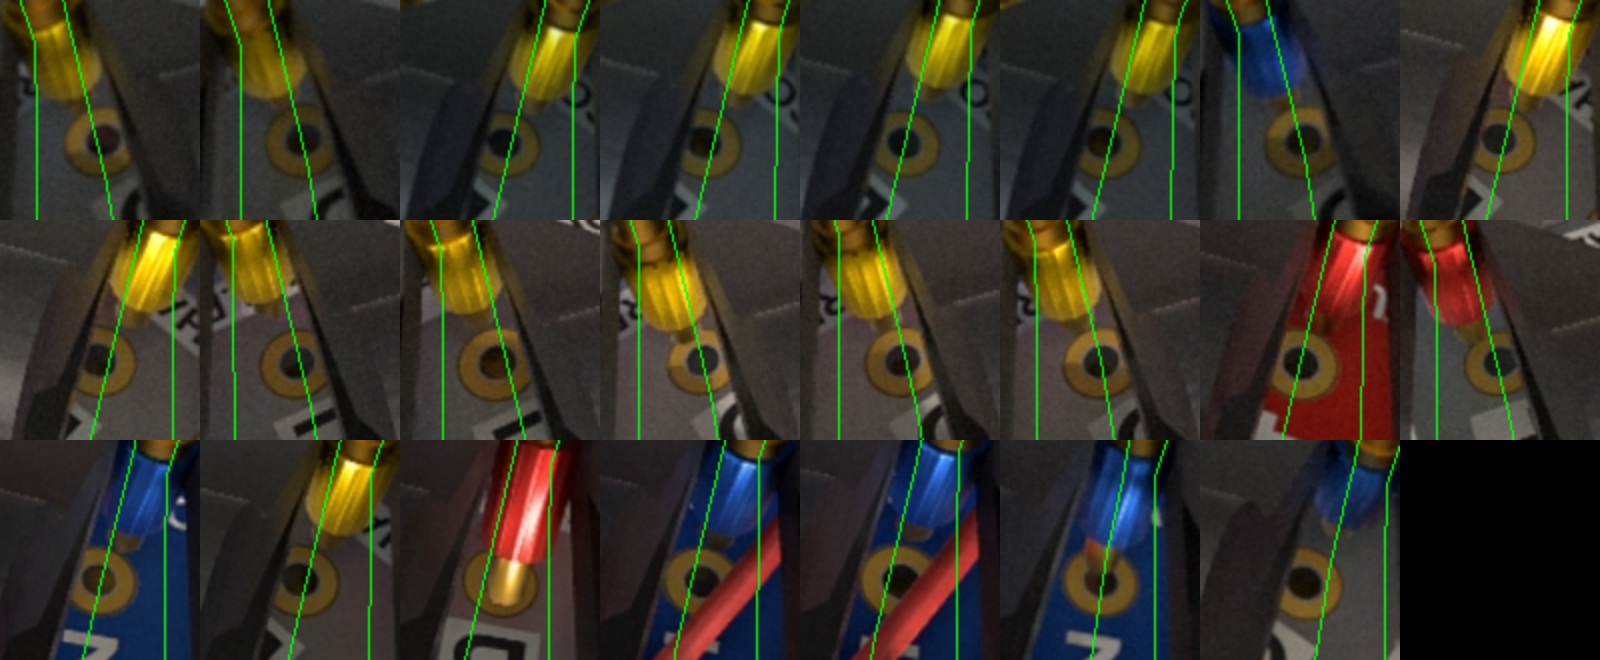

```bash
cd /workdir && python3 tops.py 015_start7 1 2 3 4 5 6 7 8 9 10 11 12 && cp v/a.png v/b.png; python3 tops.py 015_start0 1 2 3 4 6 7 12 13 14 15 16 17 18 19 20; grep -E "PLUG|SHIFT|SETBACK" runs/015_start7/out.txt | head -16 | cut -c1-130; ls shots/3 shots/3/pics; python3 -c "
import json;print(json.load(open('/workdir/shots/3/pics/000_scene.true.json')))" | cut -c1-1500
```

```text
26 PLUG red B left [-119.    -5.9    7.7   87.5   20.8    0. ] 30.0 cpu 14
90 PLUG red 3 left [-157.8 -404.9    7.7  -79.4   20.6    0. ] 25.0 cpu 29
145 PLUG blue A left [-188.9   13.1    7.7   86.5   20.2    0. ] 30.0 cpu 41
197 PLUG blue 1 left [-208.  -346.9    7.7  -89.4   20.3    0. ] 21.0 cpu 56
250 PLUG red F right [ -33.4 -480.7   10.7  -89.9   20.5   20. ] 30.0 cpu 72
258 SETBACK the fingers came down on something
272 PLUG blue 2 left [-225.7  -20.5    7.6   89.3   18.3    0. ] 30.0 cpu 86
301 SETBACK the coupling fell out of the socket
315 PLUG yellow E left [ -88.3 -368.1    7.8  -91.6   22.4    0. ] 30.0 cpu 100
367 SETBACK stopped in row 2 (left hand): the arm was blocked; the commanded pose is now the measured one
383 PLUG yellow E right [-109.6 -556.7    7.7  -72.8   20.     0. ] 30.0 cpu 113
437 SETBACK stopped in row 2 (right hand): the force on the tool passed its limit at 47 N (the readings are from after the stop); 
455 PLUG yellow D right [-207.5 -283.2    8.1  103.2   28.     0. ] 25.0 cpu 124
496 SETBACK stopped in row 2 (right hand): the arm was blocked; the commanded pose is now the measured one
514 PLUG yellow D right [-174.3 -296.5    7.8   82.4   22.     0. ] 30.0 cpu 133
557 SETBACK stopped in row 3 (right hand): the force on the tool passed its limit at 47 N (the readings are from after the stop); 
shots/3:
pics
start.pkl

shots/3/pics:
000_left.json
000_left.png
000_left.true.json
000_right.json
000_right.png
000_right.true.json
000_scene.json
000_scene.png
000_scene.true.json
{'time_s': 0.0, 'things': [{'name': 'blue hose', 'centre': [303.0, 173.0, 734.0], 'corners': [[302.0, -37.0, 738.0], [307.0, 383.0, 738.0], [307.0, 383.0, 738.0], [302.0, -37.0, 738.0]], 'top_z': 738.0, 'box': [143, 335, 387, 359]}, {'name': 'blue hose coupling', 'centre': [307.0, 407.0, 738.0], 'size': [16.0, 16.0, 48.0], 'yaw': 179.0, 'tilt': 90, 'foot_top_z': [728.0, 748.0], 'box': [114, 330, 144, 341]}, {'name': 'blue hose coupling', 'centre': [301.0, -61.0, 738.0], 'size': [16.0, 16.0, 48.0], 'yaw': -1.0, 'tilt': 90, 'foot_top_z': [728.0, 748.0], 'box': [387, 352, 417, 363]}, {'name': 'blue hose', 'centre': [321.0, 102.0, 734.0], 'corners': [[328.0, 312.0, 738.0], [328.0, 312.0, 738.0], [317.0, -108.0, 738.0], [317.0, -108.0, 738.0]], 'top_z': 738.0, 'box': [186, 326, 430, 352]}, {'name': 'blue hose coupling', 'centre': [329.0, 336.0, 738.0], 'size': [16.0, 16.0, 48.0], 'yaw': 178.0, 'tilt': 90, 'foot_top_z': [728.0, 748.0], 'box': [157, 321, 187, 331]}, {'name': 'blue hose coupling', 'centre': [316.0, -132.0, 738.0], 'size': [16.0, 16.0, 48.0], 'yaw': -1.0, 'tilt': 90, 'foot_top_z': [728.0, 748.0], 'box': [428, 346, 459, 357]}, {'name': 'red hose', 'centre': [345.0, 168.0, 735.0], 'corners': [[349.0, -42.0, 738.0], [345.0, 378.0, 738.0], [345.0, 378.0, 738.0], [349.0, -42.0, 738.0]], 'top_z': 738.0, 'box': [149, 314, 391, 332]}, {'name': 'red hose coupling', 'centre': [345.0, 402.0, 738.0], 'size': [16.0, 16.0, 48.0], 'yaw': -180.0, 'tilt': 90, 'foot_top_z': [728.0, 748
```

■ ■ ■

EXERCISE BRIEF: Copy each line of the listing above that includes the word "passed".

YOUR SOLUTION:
437 SETBACK stopped in row 2 (right hand): the force on the tool passed its limit at 47 N (the readings are from after the stop); 
557 SETBACK stopped in row 3 (right hand): the force on the tool passed its limit at 47 N (the readings are from after the stop); 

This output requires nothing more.